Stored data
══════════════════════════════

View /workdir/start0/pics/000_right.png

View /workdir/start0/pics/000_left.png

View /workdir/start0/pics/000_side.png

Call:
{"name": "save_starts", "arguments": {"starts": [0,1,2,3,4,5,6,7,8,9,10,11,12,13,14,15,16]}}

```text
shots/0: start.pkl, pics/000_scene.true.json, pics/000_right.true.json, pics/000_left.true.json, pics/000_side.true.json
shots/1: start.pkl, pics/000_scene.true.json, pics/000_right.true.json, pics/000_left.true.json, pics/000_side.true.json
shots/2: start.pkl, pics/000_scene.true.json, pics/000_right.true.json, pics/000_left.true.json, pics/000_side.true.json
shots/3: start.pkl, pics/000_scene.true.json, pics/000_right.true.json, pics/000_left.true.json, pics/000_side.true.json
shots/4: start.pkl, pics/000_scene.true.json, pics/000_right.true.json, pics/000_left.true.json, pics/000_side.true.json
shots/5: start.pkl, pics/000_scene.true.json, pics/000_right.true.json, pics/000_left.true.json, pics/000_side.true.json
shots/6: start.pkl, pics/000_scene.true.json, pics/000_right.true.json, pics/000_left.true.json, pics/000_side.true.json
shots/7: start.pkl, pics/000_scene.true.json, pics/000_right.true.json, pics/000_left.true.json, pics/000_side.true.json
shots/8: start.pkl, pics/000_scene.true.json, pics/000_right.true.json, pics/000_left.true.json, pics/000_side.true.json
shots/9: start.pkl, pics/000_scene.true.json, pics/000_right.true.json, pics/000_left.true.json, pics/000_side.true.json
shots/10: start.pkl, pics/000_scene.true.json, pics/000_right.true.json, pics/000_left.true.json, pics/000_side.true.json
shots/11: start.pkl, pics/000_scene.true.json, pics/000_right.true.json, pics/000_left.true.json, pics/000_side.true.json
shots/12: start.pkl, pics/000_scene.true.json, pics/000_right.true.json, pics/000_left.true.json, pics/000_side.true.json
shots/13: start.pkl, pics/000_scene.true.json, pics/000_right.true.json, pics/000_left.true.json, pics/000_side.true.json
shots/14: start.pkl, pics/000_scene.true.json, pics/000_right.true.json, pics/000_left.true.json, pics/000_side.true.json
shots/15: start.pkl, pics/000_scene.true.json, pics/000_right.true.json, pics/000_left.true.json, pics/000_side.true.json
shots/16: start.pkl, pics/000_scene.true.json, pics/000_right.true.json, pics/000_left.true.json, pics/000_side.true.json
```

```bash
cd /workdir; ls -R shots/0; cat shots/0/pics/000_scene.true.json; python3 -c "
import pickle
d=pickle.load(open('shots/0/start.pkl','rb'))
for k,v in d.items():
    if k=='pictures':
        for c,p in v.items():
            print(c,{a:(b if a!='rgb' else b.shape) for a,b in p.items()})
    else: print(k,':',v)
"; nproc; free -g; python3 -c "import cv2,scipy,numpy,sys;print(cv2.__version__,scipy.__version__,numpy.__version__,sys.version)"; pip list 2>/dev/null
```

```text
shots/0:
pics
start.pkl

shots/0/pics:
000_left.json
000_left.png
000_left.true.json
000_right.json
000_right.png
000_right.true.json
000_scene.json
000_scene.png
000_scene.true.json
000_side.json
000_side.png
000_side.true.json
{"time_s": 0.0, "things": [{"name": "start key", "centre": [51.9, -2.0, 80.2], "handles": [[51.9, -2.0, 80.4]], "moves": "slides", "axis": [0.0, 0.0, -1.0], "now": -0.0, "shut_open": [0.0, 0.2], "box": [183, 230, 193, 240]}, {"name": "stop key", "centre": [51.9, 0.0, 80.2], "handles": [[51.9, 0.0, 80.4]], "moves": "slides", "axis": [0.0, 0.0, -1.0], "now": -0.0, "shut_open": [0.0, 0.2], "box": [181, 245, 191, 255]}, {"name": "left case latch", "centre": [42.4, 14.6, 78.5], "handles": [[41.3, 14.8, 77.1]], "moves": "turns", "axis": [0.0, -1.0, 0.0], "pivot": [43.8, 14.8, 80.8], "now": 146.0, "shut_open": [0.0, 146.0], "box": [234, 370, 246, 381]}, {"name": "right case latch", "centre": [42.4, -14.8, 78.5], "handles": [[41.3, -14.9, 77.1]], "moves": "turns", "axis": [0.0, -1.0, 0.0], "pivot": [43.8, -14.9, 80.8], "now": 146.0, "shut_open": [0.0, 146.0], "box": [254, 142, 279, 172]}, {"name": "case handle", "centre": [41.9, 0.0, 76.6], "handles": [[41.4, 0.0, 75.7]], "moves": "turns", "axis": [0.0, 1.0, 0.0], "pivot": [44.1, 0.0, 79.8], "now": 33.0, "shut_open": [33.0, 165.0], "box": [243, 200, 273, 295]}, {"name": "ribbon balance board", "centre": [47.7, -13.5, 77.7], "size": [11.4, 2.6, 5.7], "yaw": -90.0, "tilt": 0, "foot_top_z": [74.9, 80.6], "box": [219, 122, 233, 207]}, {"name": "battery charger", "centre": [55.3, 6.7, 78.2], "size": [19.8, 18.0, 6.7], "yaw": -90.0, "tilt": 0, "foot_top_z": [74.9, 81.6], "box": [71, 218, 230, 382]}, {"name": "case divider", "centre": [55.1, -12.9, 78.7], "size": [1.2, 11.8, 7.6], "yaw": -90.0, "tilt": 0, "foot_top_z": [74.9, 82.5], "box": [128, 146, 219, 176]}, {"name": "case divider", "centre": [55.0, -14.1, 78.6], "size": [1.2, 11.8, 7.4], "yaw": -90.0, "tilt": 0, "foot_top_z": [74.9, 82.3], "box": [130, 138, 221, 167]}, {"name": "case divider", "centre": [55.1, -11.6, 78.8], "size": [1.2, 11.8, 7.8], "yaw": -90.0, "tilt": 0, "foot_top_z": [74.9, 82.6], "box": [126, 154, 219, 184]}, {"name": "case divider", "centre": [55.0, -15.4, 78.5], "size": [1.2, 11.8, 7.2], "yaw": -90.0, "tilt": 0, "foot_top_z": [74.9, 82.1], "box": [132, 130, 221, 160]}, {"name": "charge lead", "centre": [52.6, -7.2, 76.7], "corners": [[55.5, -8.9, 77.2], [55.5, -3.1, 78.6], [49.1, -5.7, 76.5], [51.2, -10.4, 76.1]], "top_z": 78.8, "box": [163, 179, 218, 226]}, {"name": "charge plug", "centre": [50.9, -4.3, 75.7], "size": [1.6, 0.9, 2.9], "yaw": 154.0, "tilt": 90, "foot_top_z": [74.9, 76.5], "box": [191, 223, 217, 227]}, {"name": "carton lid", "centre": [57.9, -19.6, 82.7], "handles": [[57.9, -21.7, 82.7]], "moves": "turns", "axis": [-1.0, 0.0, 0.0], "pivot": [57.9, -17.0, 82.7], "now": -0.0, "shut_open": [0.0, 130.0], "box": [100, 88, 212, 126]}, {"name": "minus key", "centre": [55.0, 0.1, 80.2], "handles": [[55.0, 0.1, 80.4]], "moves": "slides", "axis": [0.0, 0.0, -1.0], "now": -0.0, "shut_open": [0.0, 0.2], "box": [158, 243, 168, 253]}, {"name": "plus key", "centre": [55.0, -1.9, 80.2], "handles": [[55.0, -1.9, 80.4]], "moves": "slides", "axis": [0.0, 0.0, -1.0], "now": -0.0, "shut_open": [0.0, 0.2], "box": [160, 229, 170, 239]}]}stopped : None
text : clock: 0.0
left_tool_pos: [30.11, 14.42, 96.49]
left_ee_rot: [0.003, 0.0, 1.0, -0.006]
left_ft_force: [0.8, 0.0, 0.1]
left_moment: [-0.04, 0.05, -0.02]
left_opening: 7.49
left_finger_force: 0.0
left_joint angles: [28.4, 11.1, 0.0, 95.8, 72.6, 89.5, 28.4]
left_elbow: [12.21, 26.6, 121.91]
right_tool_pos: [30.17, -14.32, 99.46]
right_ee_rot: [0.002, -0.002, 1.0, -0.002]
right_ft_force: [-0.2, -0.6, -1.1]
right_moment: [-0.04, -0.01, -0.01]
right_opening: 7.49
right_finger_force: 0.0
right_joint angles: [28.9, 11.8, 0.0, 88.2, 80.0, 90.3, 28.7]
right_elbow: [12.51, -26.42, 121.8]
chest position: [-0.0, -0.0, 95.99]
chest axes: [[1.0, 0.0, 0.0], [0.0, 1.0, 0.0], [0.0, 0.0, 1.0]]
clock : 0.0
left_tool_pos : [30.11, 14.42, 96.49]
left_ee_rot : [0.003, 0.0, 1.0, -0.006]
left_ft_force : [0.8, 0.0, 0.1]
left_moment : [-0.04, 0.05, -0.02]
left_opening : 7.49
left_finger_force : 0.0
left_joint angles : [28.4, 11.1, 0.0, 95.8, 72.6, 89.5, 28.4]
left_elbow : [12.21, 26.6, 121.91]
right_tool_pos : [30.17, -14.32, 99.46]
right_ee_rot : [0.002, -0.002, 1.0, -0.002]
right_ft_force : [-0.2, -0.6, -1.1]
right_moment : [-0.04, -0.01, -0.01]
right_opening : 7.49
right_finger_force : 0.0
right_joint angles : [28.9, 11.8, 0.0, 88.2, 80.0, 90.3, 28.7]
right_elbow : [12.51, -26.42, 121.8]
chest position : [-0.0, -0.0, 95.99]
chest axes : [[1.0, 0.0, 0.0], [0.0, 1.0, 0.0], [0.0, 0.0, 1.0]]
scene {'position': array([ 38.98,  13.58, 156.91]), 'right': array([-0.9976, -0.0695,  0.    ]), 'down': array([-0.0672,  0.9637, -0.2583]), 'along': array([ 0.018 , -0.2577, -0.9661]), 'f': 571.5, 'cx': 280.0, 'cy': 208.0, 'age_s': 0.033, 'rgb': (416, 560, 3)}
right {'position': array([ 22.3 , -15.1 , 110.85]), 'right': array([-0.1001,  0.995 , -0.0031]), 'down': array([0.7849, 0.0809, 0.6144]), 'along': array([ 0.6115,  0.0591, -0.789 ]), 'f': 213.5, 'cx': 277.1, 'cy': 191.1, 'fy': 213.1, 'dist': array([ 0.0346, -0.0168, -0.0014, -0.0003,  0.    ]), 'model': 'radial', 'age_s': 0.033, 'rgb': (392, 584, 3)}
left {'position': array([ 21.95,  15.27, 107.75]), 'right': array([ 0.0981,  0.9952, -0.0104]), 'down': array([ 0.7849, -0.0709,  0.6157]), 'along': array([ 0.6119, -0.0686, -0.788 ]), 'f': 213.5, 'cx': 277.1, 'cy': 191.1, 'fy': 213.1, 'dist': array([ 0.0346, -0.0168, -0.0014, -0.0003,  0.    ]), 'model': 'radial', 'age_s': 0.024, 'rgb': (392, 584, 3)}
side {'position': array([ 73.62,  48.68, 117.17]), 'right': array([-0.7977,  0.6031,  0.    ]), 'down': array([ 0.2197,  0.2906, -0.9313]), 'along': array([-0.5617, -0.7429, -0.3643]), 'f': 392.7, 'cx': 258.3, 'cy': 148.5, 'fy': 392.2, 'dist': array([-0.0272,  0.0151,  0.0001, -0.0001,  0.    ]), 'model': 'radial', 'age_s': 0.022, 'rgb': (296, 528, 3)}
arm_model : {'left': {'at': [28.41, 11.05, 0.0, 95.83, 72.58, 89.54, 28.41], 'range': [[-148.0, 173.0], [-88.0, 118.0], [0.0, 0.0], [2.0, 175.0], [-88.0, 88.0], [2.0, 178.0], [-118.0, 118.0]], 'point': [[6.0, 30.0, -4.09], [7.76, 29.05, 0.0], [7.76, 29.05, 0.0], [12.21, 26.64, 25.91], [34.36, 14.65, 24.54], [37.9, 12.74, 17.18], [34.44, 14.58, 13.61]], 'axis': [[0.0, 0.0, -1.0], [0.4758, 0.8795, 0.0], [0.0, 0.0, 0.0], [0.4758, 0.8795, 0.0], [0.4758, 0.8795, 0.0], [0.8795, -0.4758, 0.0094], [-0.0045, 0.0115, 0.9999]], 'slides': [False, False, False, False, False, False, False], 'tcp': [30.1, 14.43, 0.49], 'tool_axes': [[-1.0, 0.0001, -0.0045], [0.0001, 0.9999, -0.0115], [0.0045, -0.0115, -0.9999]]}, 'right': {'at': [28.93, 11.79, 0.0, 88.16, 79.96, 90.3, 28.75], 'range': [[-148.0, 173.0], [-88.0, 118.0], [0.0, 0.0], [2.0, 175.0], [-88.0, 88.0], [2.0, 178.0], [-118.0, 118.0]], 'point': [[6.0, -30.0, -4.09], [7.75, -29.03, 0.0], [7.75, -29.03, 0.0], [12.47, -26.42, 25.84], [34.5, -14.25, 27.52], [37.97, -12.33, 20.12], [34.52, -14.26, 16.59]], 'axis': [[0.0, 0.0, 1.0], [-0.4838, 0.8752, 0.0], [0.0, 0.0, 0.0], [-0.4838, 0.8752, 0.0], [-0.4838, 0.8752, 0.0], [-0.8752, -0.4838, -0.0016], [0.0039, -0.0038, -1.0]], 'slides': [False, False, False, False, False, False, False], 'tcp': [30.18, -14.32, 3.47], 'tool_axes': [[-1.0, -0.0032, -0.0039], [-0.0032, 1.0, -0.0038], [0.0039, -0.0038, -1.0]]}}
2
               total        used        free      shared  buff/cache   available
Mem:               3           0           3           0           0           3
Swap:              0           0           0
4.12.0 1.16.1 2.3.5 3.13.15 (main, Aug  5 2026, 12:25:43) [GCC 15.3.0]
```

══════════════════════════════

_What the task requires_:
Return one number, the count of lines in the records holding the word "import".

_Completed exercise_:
2